Big data and analytics
The other advantage of the roadside cloud is the inclusion of big data and analytics-related capabilities such as machine learning and AI. These capabilities can also be shared by multiple applications, along with shared data, which will make it possible for analytics to discover correlations between what would otherwise be siloed applications and isolated data lakes.
These data analytics capabilities can also be leveraged beyond traffic-related activities to include monitoring of assets such as lighting, signage, bridges and tunnels. The analytics platform can be leveraged to include asset maintenance, which uses the power of machine learning for predictive maintenance applications, which provide better scheduling and improve the safety of roadways.
5G and the roadside cloud
The good news is that 5G communications systems along with Cellular-V2X (C-V2X) will be rolled out over the next five years and include multi-edge cloud (MEC) capabilities that can be leveraged for roadside clouds.
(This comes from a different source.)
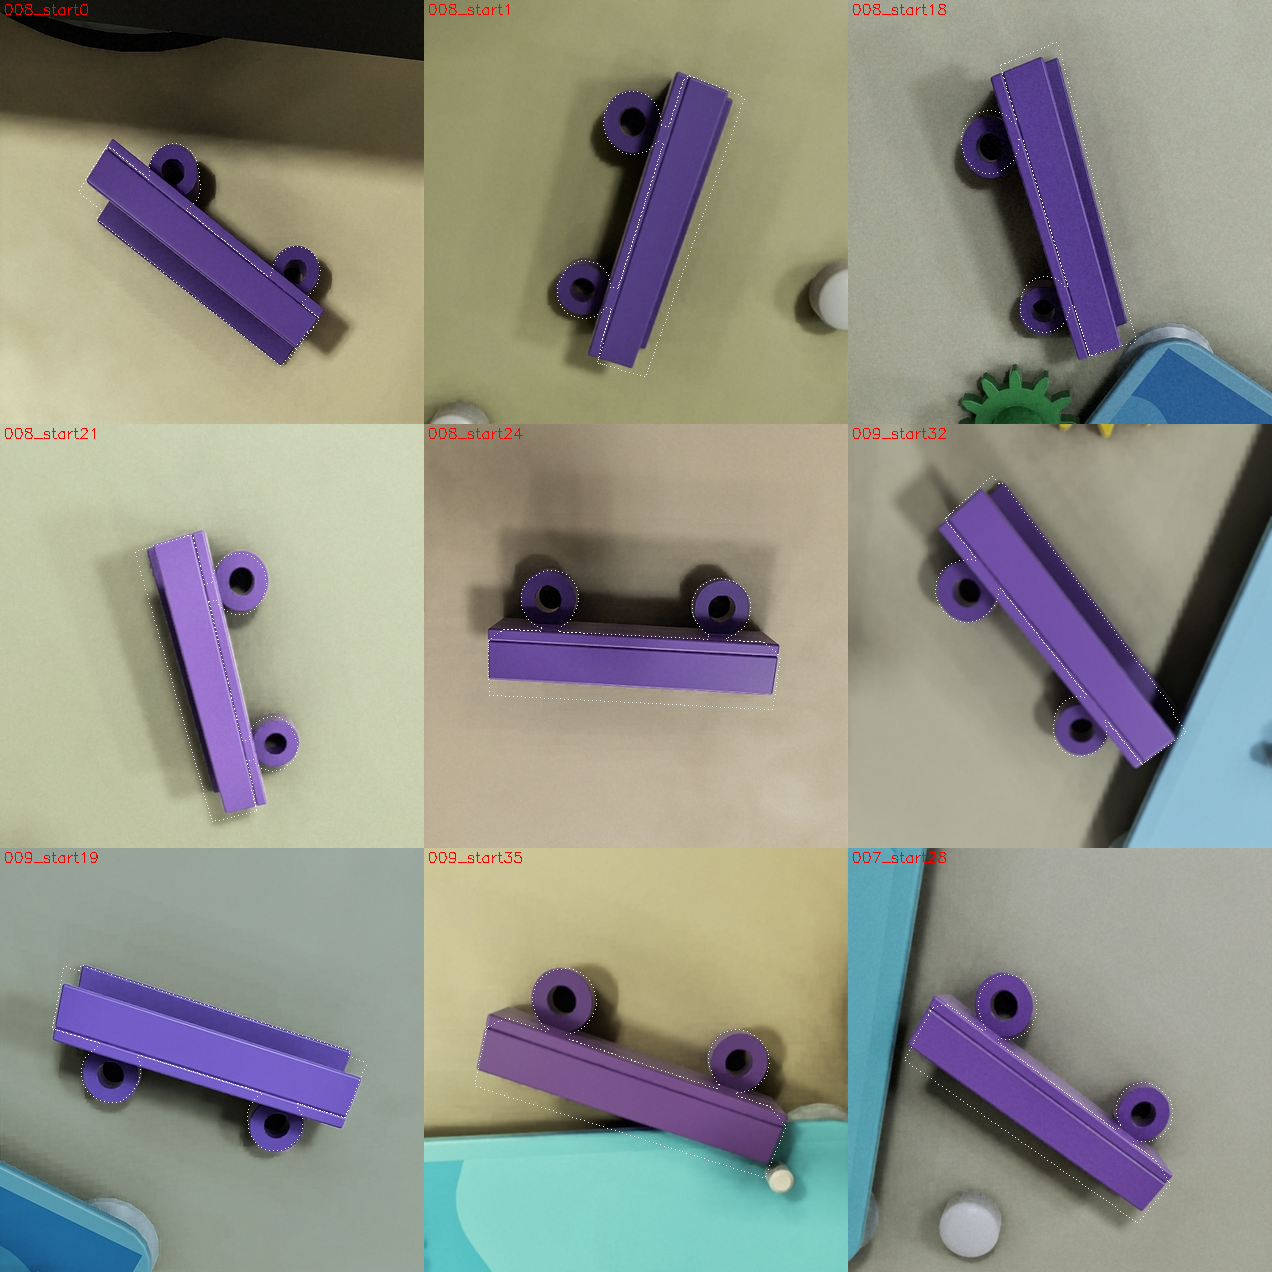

Even today’s 4.9G/LTE cellular systems can be aligned with MEC capabilities.
For highway operators this means that the wireless communication capabilities needed for V2X communications can be tightly integrated with the cloud computing, software analytics and big data platforms.
Based purely on virtual resources, the combined communications, computing and analytics will provide a highly elastic, dynamic and scalable platform that’s able to meet the needs of modern roadways with their traffic fluctuations, shifting weather, accidents and other incidents.
Roadside cloud is a relatively new idea for highway operators, and the industry is facing a decade or two of exciting and unpredictable changes as it embraces digital transformation.
While it is difficult to predict exactly what impact emerging technologies such as automated driving will have, what is certain is that wireless communications, analytics and IoT will be key enabling technologies — and roadside clouds will provide the agility processing platform that operators need to meet whatever comes their way.